Edemissen. Schnelles Internet ist für die Bürger ein wichtiges Thema, insbesondere für die Ortschaften, die derzeit noch »abgehängt« sind. Der Landkreis hat zwar einen Ausbauvertrag mit einem Unternehmen unterzeichnet, wodurch innerhalb eines Jahres ein geförderter Ausbau erfolgen soll. Einigen Dörfern dauert das zu lange, und sie sind unsicher, welche Leistungen schließlich ankommen. Einige Ortsräte haben sich deshalb um Alternativen gekümmert, beispielsweise der Ortsrat Edemissen, aber auch weitere Dörfer im Leinetal. Das Göttinger Unternehmen Goetel war jetzt eingeladen, seine Ausbaupläne vorzustellen.

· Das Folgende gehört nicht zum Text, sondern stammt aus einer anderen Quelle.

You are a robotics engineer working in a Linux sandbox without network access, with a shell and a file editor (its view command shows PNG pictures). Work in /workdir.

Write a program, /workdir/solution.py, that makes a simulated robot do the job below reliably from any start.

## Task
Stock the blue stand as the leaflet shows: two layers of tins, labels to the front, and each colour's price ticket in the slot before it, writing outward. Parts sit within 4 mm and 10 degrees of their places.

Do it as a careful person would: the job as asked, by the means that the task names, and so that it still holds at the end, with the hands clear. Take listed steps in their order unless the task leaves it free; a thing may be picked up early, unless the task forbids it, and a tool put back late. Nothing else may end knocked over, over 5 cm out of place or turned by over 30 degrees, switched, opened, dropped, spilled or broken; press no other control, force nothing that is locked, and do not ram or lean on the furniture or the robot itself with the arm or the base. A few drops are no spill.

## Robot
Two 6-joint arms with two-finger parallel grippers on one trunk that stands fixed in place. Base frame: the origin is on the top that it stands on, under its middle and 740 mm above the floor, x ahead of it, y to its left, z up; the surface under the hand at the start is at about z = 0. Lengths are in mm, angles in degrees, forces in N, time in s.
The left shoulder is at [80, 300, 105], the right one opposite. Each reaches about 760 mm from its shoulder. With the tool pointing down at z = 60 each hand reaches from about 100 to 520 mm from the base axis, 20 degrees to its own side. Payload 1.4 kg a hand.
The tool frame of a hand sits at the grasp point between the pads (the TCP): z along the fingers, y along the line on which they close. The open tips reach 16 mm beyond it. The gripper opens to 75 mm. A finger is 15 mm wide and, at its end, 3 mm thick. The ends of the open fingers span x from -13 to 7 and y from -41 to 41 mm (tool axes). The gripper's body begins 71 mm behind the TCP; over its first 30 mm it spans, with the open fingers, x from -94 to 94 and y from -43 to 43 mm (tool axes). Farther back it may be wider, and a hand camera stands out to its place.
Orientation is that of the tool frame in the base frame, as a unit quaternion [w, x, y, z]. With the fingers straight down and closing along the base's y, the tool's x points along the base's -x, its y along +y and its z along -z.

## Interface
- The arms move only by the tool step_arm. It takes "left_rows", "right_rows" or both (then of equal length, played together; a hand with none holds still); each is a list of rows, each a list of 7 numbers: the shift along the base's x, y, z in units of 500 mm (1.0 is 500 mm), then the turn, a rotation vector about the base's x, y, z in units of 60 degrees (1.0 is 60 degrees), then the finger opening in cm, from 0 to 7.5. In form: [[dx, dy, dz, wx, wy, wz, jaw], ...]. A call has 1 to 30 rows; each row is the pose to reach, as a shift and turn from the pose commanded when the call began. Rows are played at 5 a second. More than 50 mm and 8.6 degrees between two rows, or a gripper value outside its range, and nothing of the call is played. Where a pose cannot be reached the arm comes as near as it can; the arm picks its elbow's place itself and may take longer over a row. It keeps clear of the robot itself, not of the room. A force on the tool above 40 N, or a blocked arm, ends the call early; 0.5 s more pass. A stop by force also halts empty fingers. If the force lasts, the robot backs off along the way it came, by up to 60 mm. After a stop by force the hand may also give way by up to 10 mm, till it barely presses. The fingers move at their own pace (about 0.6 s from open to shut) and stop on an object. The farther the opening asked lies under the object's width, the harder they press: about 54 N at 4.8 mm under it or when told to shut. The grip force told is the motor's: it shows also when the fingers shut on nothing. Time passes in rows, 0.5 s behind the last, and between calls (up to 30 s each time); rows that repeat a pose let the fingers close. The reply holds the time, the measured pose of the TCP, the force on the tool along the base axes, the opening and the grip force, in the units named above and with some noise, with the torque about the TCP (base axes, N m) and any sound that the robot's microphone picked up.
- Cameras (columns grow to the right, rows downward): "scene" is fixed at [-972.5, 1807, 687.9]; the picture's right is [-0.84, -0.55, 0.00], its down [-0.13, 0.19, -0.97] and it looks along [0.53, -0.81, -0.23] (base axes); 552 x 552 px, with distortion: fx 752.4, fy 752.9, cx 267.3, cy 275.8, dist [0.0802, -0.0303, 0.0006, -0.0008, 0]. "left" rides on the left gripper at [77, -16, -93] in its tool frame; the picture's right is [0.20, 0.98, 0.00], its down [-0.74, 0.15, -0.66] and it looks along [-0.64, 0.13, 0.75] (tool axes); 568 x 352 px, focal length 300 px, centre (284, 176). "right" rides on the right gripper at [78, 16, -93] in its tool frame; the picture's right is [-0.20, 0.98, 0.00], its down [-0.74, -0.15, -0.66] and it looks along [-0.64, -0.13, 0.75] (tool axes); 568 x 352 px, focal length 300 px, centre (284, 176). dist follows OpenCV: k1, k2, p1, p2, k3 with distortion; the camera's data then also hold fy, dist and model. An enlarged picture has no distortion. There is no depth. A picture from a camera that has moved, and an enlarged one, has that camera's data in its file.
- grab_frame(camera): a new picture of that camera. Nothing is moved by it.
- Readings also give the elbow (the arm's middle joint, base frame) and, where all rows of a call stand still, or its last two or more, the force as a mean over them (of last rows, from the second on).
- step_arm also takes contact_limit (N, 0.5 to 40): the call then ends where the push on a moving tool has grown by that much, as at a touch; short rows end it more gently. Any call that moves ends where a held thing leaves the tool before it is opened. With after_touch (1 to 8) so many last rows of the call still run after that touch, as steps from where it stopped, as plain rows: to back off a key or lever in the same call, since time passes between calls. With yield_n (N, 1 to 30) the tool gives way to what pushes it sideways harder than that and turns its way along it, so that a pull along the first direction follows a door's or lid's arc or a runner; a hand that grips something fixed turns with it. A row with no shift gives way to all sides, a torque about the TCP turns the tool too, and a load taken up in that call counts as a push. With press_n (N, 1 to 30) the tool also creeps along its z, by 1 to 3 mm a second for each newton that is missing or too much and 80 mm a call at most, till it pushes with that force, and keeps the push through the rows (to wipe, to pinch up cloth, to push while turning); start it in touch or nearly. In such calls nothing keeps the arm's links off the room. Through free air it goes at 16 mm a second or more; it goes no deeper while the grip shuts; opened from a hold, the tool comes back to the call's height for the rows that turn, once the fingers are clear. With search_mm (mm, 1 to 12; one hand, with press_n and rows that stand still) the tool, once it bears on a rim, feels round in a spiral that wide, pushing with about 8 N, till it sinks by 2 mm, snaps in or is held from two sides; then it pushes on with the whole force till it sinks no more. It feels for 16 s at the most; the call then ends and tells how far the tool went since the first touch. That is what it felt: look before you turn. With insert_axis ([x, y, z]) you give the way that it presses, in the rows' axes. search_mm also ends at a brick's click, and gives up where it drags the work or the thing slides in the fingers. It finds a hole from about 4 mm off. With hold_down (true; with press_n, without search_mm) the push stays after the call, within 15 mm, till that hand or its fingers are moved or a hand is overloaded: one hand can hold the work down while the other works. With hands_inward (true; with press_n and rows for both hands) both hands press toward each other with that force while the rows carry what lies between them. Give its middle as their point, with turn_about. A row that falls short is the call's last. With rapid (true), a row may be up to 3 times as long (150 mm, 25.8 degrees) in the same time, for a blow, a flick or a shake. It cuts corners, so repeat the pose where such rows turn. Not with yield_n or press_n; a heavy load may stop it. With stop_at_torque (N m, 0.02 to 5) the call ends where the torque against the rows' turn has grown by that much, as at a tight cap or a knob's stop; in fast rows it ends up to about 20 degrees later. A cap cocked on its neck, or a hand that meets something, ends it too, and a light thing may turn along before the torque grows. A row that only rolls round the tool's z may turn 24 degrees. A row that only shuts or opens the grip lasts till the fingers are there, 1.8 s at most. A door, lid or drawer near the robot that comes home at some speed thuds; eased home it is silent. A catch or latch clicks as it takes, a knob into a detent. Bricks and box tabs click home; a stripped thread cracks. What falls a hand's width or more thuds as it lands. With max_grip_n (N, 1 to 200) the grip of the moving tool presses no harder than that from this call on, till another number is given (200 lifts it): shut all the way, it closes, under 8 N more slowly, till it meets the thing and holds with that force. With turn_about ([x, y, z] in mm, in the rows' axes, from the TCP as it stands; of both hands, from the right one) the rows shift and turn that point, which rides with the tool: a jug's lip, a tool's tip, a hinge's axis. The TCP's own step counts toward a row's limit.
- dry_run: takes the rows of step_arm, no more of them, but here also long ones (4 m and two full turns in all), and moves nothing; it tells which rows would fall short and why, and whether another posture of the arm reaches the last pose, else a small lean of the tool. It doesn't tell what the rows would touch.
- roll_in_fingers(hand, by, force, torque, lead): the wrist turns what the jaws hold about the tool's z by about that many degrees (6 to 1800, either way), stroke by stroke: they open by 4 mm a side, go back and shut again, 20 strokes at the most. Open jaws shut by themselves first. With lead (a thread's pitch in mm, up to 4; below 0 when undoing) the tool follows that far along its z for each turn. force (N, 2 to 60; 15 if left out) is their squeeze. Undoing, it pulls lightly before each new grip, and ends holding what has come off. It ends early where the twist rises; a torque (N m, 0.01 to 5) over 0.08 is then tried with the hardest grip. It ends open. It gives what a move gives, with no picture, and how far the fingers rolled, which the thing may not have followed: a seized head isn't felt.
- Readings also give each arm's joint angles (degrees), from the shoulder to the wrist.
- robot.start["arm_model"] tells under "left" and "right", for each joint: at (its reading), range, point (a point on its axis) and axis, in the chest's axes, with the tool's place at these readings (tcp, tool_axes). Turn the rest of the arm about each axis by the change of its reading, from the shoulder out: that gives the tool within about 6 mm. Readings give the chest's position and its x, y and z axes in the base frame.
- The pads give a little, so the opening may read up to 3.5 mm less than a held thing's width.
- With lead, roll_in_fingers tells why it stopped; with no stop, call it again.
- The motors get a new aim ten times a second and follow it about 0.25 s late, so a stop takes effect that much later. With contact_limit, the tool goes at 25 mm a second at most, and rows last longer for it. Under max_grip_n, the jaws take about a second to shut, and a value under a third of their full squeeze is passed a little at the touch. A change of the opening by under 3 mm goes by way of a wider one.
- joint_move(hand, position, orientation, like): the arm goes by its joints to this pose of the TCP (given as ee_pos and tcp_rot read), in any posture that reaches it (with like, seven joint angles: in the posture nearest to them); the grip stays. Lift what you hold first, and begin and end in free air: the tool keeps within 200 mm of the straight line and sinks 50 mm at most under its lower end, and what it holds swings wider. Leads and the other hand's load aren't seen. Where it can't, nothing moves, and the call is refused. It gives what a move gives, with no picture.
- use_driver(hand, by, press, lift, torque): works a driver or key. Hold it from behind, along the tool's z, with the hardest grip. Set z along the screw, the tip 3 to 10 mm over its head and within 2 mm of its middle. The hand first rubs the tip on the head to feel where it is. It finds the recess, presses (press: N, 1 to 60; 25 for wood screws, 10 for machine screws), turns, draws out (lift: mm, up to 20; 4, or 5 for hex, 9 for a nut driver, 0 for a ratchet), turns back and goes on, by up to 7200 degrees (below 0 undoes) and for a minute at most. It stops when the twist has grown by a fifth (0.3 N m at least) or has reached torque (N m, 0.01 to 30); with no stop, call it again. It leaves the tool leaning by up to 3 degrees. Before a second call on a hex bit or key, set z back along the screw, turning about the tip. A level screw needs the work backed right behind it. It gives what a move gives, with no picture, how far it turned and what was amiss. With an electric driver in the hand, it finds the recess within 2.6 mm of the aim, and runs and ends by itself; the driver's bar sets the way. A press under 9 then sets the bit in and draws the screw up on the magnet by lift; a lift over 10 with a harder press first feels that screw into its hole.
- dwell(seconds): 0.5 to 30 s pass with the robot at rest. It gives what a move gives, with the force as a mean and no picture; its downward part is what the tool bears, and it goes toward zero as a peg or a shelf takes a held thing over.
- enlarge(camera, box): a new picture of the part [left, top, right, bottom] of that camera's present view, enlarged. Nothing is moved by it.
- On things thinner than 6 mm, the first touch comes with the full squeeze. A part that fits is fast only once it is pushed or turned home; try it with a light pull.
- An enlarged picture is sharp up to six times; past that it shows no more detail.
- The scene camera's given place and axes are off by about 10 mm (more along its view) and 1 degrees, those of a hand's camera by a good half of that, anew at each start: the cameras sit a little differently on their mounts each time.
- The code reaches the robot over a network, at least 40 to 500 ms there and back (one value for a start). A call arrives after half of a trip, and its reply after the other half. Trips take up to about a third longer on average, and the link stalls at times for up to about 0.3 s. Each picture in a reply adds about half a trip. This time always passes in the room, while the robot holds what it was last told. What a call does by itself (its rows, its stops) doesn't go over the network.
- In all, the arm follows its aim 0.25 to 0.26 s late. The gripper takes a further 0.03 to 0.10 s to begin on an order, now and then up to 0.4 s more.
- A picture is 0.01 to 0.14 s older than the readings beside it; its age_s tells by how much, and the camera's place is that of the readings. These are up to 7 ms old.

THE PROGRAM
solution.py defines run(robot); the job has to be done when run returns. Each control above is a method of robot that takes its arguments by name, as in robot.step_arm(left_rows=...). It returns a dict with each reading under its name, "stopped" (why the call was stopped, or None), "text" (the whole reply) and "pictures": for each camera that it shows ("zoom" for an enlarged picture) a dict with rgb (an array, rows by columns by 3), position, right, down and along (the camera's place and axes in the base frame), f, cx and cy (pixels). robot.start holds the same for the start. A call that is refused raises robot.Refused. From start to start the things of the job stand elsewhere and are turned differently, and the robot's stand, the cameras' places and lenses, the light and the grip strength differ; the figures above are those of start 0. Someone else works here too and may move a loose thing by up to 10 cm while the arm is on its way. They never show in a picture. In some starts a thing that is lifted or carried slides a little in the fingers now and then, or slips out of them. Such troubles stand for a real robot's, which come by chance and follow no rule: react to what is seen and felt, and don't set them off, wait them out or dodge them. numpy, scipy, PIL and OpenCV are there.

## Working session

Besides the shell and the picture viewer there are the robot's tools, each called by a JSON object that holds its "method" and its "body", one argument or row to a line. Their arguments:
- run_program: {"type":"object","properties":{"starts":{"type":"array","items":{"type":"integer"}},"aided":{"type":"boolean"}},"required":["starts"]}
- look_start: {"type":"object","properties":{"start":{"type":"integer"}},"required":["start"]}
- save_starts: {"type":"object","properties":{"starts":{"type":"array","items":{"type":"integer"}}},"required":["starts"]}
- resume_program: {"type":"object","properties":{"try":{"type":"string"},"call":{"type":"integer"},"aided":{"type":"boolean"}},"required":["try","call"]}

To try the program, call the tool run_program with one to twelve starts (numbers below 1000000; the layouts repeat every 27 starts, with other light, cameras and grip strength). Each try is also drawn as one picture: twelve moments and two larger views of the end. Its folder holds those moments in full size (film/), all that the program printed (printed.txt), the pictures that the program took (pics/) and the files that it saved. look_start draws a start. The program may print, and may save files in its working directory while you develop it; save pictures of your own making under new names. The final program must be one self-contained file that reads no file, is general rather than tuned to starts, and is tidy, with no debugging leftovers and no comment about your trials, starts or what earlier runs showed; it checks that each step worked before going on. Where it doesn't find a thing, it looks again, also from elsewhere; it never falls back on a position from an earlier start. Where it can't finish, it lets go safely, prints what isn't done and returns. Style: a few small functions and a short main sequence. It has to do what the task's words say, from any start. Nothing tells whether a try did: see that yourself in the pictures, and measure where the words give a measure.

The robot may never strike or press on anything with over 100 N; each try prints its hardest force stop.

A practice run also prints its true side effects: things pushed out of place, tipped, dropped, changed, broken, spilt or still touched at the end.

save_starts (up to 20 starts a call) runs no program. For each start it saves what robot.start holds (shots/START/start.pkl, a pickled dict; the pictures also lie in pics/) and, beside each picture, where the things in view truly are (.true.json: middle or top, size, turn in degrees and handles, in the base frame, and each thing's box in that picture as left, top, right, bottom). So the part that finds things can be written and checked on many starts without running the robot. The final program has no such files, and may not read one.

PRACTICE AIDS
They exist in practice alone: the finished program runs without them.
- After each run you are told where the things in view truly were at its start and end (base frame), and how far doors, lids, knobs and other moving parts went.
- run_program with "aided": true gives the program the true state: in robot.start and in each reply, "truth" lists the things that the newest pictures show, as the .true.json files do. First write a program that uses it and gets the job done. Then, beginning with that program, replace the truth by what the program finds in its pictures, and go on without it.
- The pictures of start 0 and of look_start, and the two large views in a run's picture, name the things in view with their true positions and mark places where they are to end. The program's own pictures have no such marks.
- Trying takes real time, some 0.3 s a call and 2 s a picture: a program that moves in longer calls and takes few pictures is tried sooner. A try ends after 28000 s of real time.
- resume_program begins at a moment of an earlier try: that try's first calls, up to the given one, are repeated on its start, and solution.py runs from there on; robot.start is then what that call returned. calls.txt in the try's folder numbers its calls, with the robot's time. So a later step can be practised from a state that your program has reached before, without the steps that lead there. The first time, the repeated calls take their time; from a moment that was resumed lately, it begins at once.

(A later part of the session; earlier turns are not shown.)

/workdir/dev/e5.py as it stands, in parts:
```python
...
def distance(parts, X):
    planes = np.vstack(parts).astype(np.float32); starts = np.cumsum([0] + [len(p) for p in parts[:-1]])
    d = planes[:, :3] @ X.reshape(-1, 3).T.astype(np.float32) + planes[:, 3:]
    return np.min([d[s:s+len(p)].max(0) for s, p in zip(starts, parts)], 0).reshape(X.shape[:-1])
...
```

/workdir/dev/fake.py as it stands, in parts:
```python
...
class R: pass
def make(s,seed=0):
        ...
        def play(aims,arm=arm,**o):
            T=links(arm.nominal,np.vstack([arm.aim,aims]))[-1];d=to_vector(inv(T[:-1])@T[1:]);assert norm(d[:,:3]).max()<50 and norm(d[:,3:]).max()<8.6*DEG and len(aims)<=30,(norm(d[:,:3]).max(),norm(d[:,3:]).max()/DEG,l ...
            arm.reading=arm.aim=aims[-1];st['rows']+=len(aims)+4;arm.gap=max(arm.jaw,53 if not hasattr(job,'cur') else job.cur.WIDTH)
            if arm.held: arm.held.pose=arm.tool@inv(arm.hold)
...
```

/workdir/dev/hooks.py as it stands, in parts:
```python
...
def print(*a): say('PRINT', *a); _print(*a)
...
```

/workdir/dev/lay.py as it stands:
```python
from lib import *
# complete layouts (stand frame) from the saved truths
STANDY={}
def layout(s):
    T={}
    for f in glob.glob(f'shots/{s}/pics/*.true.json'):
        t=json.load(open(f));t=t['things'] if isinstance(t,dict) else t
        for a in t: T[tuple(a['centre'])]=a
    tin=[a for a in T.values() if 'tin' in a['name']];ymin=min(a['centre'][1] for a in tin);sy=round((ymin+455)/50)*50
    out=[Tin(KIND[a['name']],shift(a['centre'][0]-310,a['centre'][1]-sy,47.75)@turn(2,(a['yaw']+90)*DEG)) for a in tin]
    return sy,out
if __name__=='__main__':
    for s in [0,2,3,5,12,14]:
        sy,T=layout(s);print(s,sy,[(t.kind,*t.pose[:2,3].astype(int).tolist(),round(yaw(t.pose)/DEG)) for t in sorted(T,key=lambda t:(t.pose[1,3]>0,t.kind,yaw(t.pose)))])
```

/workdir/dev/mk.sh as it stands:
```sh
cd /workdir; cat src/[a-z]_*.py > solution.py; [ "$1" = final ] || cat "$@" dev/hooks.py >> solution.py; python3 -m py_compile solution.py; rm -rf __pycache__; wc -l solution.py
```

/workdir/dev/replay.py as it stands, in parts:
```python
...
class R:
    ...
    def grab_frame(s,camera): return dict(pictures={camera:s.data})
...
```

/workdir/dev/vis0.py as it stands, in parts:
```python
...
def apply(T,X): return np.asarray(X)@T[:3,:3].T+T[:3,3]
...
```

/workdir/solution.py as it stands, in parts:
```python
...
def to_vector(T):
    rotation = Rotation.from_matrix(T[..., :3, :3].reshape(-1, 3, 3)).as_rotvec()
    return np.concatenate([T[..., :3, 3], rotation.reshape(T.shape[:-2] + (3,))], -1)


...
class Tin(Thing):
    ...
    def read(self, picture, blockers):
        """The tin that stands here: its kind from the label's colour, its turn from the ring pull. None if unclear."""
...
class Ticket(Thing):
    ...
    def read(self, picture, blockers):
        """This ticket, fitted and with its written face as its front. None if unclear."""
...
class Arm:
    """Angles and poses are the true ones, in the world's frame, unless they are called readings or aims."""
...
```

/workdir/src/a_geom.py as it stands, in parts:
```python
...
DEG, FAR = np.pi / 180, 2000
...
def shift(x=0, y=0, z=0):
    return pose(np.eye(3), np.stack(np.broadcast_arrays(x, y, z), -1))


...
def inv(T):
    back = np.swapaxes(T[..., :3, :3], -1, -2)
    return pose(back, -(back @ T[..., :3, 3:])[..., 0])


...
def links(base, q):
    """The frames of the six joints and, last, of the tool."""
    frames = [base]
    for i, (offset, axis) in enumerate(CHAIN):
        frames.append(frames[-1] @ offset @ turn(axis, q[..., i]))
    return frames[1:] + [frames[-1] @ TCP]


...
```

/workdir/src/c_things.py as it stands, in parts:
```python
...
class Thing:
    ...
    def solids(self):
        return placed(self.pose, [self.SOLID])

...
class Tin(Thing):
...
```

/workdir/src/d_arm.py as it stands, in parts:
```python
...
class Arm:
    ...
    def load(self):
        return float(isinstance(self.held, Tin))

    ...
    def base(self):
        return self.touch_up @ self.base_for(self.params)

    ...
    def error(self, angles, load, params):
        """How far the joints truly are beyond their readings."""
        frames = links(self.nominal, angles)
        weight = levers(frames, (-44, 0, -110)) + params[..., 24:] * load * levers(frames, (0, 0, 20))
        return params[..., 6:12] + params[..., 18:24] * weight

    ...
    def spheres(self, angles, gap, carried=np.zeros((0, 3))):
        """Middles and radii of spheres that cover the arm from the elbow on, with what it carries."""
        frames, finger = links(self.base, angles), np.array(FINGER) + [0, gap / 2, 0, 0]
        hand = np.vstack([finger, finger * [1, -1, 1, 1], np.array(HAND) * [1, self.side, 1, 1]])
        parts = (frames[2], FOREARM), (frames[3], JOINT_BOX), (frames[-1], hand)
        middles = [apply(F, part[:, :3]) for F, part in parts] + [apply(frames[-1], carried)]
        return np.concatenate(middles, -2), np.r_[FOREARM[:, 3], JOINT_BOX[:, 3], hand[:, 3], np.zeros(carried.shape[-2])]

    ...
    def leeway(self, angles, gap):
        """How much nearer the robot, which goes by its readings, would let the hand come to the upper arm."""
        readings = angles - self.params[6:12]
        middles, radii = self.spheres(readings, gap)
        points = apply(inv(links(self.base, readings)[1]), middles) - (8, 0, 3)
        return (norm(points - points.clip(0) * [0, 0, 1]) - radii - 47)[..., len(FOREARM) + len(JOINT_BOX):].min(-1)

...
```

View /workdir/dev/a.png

Mehrere Versuche, schnelles Internet zu bekommen, seien bisher fehlgeschlagen, kritisierte Ortsbürgermeister Ulrich Vollmer; Verwaltung und Politik hätten die Dörfer immer hängen lassen. Ein privater Anbieter habe sich nun bereiterklärt, Edemissen und weitere Süddörfer in Glasfaser zu erschließen. Damit sei man für die nächsten 20 oder 30 Jahre gerüstet. Die vom Landkreis ausgehandelten Verträge sähen eine garantierte Leistung von 50 Mbit vor, aber vermutlich sei das in einigen Jahren nicht mehr ausreichend. Die Ortsräte des Leinetals hätten sich zweimal getroffen, nun würden die Bürger entsprechend informiert. Er freue sich über die große Resonanz im Ort, zumal auch örtliche Unternehmen dabei seien. Gerade von ihnen komme der Wunsch, dass die Internet-Verbindung besser werde. Aber auch für den Kauf oder Verkauf von Immobilien sei das ein wichtiges Thema.

Mario Stickfort von Goetel stellte zunächst das 1998 in Göttingen gegründete Unternehmen vor, das seit Jahren Erfahrung mit Glasfaserverbindung hat und das in und um Göttingen mehr als 500 Mittelstandskunden versorgt, unter anderem die Universität. Inzwischen werde man auch außerhalb Göttingens aktiv, im Landkreis Northeim unter anderem mit dem Leineweber-Sechseck um Gladebeck, Hevensen, Parensen und Wolbrechtshausen. Das Unternehmen stehe für kurze Entscheidungswege und schnelle Bauzeiten, die beiden Geschäftsführer kämen aus dem Bereich Breitband.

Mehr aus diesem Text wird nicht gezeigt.